Since I founded Aegis Living, a senior assisted living company serving about 2,000 residents on the west coast, I have sat down and chatted with hundreds of residents. We've had candid conversations about aging and I've asked them, "What's the worst part of aging?" Almost universally, I get this same answer.

It is not that you can't do the same things you used to be able to do -- that is expected. One of the most difficult aspects in life's journey is that you are constantly attending the funerals of friends and family. Sometimes, you're even mourning your own children -- which is one of the most painful losses. It's as if you are constantly reminded about your own mortality as well. Even though you're alive and perhaps even healthy, people are reminded that we are on that same treadmill heading in the same direction. There is no escaping fate.

In the last 11 weeks, I have lost eight friends to cancer.

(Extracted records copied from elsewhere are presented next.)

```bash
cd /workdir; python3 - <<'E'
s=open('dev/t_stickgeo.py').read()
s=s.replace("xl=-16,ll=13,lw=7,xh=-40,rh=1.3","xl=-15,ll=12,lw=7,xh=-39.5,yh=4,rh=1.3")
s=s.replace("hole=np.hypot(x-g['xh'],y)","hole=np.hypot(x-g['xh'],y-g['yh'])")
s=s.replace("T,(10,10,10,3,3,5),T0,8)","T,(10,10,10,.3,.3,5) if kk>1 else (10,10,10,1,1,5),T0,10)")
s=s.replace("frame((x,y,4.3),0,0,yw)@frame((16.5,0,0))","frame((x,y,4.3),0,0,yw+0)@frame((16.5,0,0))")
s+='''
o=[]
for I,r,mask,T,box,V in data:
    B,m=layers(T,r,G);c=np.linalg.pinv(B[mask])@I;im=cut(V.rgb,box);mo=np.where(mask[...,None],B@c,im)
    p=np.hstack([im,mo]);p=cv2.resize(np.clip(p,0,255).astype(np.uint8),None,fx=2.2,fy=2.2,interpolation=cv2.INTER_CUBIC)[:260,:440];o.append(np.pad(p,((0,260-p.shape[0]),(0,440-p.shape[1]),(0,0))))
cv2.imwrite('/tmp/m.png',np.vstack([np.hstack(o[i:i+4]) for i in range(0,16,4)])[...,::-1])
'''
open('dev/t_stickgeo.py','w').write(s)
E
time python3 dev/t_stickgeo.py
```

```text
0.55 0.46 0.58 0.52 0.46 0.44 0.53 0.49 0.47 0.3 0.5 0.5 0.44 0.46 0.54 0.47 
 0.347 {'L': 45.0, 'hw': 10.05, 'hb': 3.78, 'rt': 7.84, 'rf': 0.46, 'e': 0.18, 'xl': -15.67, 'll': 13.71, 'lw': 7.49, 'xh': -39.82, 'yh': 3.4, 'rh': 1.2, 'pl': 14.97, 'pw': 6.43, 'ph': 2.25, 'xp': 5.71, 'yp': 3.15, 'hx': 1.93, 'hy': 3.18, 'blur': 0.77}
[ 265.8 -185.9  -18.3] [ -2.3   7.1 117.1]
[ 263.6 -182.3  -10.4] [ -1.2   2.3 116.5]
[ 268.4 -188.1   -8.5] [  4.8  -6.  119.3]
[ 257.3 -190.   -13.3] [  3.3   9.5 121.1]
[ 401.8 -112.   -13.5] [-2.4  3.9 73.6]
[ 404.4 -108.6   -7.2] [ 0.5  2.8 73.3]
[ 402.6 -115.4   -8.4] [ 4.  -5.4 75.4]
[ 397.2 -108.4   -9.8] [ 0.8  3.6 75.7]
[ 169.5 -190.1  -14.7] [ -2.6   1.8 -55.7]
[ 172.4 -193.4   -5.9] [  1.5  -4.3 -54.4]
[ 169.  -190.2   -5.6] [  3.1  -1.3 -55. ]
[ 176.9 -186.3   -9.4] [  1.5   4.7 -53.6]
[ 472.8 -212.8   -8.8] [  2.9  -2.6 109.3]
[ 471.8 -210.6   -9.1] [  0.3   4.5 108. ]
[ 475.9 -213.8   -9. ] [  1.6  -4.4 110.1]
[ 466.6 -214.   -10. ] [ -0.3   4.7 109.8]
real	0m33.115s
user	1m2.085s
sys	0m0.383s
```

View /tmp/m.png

One passed just eight hours before writing this blog, which is probably what prompted me to sit down and put my thoughts on paper. Two of my friends were in their 80s. The other six ranged from 53 years old to their mid-70s. This is the most number of people that I have ever experienced losing in such a concentrated period of time in my life. And it doesn't seem to stop; just as one dies, I have three more friends with a bad diagnosis.

So I have to ask myself, at 56, have I entered that period of aging? Will I continue to see this kind of loss around me? Will people I know continue to pass at this rapid rate? Is this the norm? I don't know. But the series of losses make me pause and think about a lot things, such as my own mortality.

I ask myself, Am I using time well? What will my legacy be? Will I have contributed to this planet in a productive way? I hope so.